Finally, the fifth factor--dealing lethal blows after the deceased was felled and rendered helpless--also weighs toward a finding of premeditation. Certainly, there is no evidence that Betancourt knew Miguel had been injured. But expert testimony at trial showed that the victim was shot 10 times, which yielded 15 gunshot wounds. Some of the wounds were " graze wounds," which showed the victim " was trying to avoid or run."

Betancourt argues that the bullet strike pattern shows that he was firing " wildly and at random" and contends that his shots did not strike the fatal blow. But the evidence viewed in the light most favorable to the State provides evidence Betancourt shot in a pattern designed to hit someone standing on the other side of the door.

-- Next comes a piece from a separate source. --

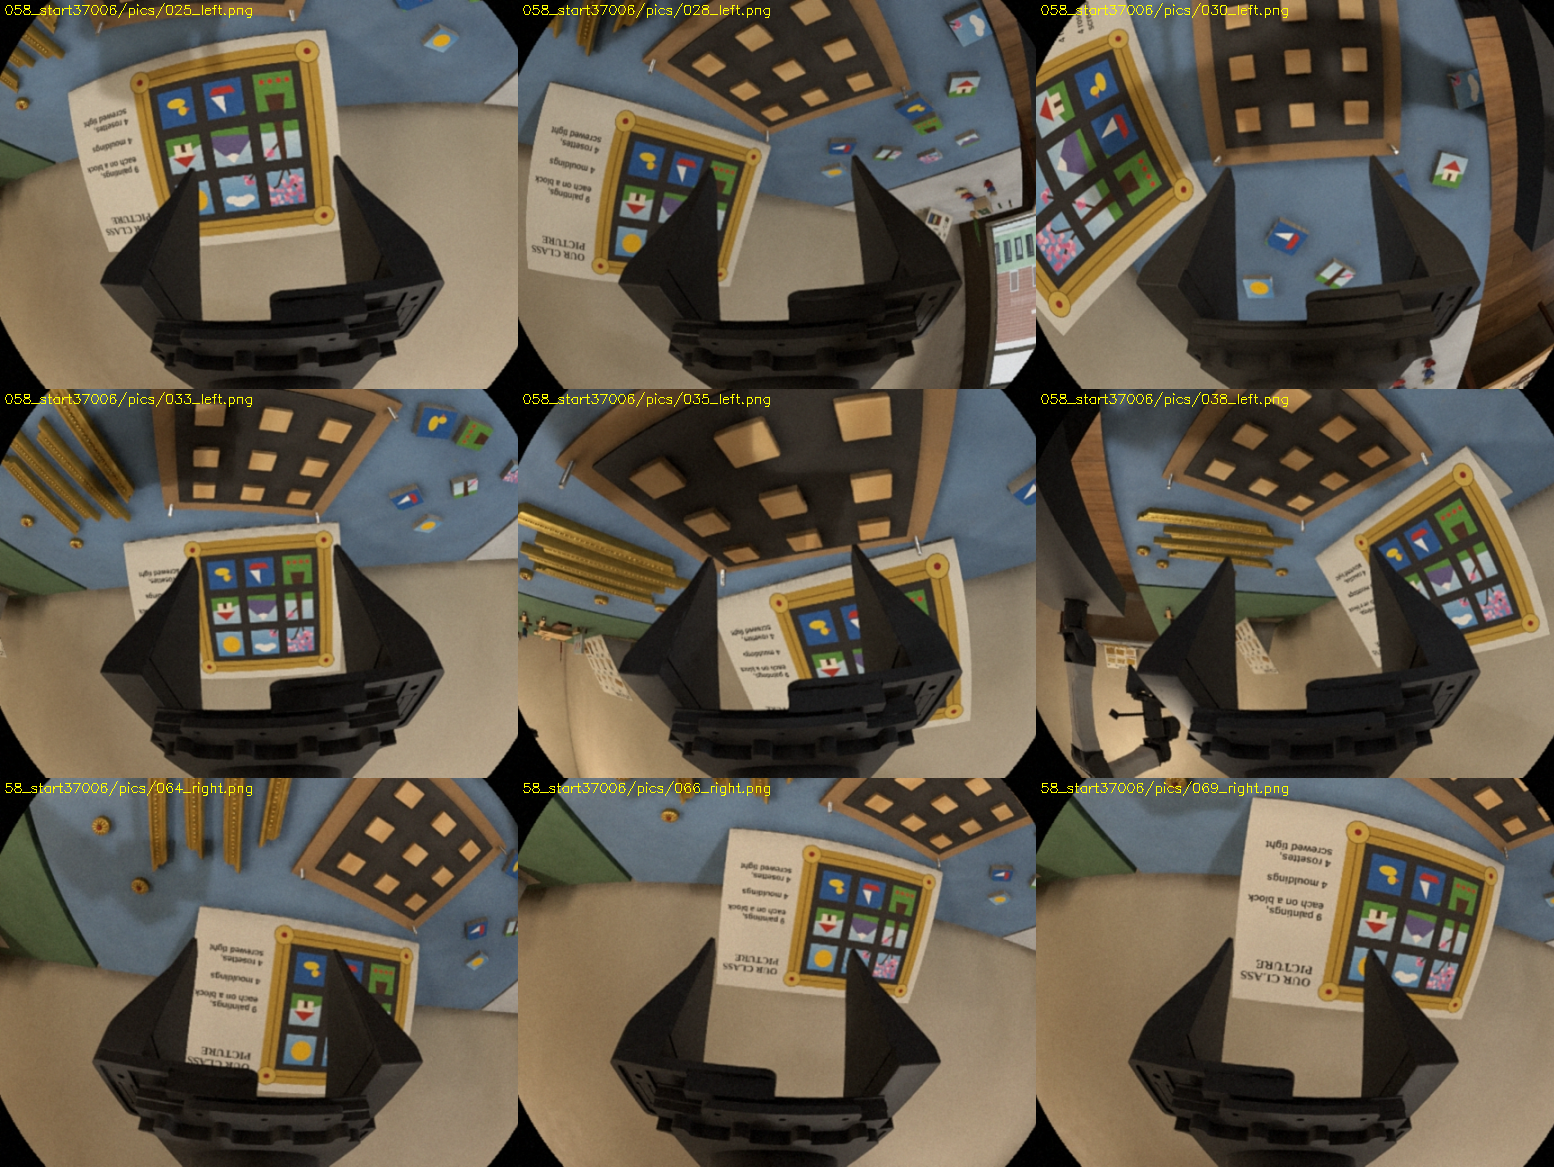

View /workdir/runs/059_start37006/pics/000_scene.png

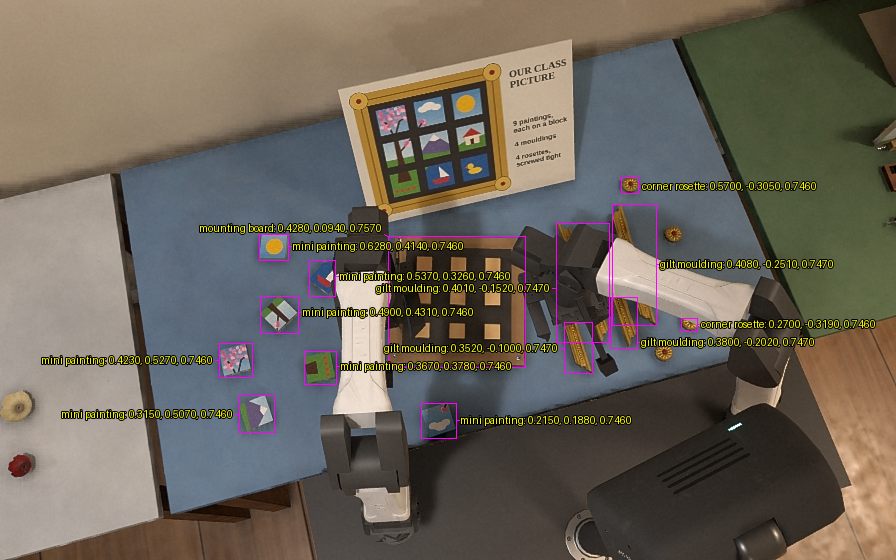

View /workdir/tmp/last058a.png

And he did not just fire once, he fired multiple times. Furthermore, Betancourt fails to cite evidence that eliminates the possibility injuries resulting from the .22 caliber bullets caused or contributed to Miguel's death. The coroner left open the possibility, opining that he could not attribute the death to any particular bullet because of the devastating injuries to Miguel's abdomen, legs, and hand.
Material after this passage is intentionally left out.